Little-known HSAs are a good plan for some

Your Money


They won't magically solve the problem of rising health care costs, and they won't work for everyone. But more Americans should become familiar with health savings accounts, or HSAs.

Few are. A survey by the Kaiser Family Foundation in February found that 45 percent of Americans said they had not heard about HSAs, which have been available since 2004. Another 24 percent said they had heard about HSAs but did not know what they were.

HSAs are tax-advantaged accounts that allow people not eligible for Medicare to set aside money for health care costs. To be eligible to open an account under government rules, your only health insurance must be a high-deductible policy.

For this year, the deductible must be at least $1,050 for single coverage and $2,100 for families. Nearly 3.2 million Americans were covered by HSA-eligible policies as of January, according to the industry group America's Health Insurance Plans.

The idea behind HSAs is that, by accepting a higher deductible, you can lower your premium. Then you set aside money in the health savings account. The funds are portable if you change jobs and can be rolled from one year into the next.

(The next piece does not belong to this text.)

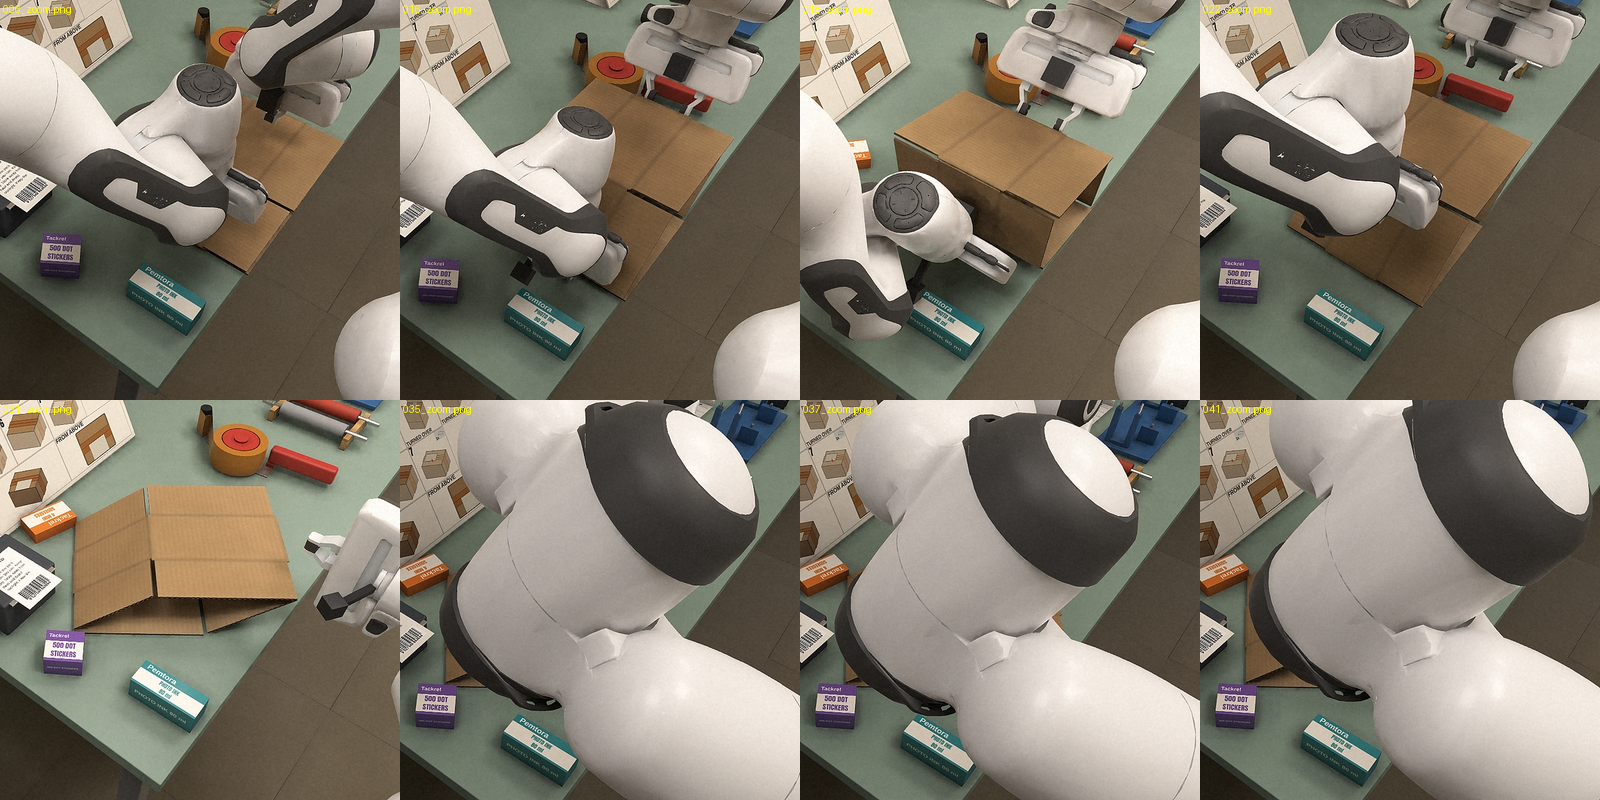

Proponents say they encourage consumers to shop for medical care and drive down costs. Opponents say they only benefit the young, well-off and healthy, and may discourage people on tight budgets from seeking care.

Whatever your point of view, consider the problem: According to an estimate by Fidelity Investments, a 65-year-old couple retiring this year without employer-sponsored retiree health insurance needs $200,000 to cover medical costs in retirement.

This estimate, up an average of 5.8 percent a year since 2002, includes the cost of Medicare Part B and Part D premiums, co-payments, deductibles and excluded benefits, and out-of-pocket costs for prescription drugs. It does not even include the cost of over-the-counter medications, most dental services and, if needed, long-term care.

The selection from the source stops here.